During training the swimmers have been monitored by four cameras capturing every movement at 100 frames per second and instrumented plates - called "Force Platform" - built into the starting blocks and walls at the end of each lane. The technology was developed in-house by the AIS.

As the swimmer pushes off from the blocks and wall the forces exerted are measured by the plates, their movements captured by the cameras and fed into a customised software program called "Wet Plate", which analyses and processes the data for use by the coaching staff looking on with high definition replay at the side of the pool.

The system also uses magnetised timing gates in conjunction with a small magnet in the swimmer's cap that shows how fast they are going.

"We have been getting information for quite a few years about the forces and hence the angles at which swimmers move off the blocks and off the walls, but up until recently we haven't been able to combine it all to provide immediate feedback for the coaches and athletes," AIS head of aquatics testing, training and research unit, Bruce Mason, said. "The latest IT technologies have enabled us to do that.
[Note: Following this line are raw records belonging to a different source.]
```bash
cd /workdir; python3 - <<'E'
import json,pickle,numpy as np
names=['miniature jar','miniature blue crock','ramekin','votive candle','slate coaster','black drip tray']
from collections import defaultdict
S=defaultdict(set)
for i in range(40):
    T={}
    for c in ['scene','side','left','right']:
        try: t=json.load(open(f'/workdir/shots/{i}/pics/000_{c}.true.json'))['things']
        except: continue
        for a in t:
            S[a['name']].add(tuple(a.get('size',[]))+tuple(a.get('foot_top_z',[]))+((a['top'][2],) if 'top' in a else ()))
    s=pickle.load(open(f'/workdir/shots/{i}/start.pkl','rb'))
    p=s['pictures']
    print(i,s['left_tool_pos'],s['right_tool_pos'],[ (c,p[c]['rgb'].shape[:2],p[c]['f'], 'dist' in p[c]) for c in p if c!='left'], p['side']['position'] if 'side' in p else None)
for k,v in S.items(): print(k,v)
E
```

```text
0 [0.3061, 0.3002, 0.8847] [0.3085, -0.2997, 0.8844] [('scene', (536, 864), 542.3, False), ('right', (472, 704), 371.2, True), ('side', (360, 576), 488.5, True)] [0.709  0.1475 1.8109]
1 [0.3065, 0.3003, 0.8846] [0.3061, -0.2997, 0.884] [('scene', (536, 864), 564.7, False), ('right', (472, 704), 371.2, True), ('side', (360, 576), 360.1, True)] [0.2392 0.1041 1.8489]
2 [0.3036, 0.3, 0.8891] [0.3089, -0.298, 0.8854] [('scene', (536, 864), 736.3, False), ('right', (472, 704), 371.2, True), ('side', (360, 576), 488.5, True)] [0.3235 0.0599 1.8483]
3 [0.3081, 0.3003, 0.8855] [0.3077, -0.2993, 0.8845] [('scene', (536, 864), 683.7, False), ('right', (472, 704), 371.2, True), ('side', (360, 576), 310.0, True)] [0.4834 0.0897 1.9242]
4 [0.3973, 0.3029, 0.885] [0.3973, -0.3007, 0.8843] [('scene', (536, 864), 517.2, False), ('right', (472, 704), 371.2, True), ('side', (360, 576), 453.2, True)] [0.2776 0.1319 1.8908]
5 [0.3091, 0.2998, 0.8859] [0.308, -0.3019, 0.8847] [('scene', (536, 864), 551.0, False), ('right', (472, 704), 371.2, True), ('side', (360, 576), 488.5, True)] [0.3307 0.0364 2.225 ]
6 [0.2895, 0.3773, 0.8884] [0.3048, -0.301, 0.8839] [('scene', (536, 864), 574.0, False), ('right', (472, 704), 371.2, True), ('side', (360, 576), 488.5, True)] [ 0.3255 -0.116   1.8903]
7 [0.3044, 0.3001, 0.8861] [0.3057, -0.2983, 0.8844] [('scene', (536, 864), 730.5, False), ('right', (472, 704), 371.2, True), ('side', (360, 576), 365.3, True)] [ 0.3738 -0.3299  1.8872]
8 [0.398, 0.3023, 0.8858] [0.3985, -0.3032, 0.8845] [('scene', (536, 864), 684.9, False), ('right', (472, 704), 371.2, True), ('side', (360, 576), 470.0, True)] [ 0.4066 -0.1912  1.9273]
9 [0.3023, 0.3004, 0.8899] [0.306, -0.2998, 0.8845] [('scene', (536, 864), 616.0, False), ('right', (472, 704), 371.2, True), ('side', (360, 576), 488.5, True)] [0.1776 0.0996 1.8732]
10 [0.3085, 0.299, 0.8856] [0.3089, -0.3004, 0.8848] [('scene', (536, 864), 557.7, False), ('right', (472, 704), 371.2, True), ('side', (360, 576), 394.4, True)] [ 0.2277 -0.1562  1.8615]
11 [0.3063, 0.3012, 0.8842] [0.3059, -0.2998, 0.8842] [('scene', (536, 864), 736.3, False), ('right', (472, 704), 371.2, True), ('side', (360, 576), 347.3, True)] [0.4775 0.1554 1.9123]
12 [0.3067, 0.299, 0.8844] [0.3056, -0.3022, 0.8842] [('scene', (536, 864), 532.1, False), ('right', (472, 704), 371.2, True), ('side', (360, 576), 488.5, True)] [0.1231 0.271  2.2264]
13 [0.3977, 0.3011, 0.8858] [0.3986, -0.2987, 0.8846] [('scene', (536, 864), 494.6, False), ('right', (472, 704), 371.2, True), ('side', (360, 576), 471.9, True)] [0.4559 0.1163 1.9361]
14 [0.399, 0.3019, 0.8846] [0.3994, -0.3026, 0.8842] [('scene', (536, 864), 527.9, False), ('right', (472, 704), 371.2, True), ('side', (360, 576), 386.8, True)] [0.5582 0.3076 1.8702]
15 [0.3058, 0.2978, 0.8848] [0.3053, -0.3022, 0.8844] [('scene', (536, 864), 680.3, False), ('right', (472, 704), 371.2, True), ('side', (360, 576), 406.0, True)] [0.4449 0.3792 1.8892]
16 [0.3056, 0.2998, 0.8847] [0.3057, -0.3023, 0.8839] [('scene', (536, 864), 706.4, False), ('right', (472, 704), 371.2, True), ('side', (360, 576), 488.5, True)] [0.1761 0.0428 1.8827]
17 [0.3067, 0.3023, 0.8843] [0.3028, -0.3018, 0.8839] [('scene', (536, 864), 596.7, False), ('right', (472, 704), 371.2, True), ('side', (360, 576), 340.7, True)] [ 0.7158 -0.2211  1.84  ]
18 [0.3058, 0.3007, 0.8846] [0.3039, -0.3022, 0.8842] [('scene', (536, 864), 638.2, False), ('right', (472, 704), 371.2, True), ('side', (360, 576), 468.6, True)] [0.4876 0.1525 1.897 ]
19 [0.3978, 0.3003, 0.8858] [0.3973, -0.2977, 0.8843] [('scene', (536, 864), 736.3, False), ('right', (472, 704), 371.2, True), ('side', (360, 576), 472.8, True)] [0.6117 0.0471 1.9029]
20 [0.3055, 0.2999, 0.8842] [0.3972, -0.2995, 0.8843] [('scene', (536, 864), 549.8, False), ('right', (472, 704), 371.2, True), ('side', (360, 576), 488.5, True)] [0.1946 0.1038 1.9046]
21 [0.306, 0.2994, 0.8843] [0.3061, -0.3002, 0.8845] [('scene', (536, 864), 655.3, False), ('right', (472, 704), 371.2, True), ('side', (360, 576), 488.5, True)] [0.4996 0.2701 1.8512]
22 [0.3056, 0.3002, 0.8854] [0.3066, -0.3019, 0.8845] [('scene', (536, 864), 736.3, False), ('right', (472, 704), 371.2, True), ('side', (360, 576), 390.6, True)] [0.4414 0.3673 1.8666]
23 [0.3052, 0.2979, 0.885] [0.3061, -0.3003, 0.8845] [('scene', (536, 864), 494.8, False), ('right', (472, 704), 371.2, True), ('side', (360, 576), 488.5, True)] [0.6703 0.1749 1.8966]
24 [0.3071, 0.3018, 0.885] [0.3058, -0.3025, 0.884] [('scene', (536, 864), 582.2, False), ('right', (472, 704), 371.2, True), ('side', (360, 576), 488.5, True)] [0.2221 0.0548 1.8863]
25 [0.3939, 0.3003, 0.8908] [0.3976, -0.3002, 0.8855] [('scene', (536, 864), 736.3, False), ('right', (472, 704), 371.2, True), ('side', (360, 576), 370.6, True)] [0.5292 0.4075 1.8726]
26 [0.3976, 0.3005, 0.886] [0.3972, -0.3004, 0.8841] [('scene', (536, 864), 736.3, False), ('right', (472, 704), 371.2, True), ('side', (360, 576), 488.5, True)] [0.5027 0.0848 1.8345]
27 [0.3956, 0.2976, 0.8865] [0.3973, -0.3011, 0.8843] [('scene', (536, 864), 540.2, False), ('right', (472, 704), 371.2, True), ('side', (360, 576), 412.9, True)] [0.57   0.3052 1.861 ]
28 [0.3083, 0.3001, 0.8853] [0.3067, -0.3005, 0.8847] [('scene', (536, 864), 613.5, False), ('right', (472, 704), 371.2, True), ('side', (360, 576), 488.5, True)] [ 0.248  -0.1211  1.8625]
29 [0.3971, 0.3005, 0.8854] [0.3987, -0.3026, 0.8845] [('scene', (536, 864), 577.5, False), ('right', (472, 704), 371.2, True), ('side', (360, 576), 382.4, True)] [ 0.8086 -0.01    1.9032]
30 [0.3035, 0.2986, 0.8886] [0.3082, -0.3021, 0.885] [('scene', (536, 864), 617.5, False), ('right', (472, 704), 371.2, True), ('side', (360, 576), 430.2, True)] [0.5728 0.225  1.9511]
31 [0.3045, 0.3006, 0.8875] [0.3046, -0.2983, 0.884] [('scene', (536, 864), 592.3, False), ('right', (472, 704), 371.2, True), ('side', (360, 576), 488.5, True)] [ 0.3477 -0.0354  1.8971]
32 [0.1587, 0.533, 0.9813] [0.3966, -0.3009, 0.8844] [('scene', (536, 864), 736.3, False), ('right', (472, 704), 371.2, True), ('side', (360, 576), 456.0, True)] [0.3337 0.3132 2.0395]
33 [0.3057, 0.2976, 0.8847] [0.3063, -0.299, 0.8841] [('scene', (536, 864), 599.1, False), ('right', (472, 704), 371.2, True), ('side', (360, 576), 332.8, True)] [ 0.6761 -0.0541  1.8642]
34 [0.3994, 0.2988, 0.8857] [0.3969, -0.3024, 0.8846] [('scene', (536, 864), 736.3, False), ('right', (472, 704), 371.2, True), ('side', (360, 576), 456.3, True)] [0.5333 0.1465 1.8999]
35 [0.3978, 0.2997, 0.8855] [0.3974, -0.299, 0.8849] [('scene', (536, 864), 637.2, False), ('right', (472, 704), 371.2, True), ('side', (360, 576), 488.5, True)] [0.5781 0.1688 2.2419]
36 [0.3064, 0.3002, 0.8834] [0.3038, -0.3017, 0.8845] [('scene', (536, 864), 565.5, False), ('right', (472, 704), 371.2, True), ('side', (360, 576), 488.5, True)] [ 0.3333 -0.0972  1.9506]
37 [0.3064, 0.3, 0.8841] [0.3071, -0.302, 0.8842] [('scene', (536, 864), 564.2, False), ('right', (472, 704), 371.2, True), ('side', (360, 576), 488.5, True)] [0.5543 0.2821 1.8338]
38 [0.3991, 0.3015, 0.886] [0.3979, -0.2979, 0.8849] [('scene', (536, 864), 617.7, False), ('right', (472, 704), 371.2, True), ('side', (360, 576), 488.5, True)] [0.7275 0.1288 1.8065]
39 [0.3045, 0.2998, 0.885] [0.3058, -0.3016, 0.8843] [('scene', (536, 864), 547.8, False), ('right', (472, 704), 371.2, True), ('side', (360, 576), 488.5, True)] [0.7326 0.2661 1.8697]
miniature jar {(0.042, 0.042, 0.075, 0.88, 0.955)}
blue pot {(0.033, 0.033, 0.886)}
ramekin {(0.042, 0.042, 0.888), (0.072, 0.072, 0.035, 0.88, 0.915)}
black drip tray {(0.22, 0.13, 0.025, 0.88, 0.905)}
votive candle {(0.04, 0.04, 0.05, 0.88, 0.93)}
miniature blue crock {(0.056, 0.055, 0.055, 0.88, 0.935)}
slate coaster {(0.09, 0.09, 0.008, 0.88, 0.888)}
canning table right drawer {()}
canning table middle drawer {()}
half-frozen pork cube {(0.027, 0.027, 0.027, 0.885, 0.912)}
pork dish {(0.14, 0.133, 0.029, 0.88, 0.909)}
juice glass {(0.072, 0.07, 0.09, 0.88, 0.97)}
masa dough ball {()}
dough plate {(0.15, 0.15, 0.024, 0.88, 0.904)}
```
The Wet Plate program basically captures all this information together and enables us to show the athlete and coach within seconds of them performing what they actually did so they can make changes and try it again to see if they have improved."

Getting tech

The AIS pool and system was officially opened in 2006 and has played host to many of the country's great swimmers including the Australian relay squad and the world's fastest 50m freestyle swimmer, Eamon Sullivan.

"We've got a fairly powerful workstation," Mason said. "For instance, when we have the Australian swim team in we might capture 300 or 400GB of data which includes video.

"Races are won by hundredths of seconds. So a start is very important, if they don't get a good start that could be the reason why they came eighth rather than first in a race."

It has taken time, however, for the coaching staff and athletes to fully warm to the technology. While the same data had been collected for many years it wasn't all connected by the one system.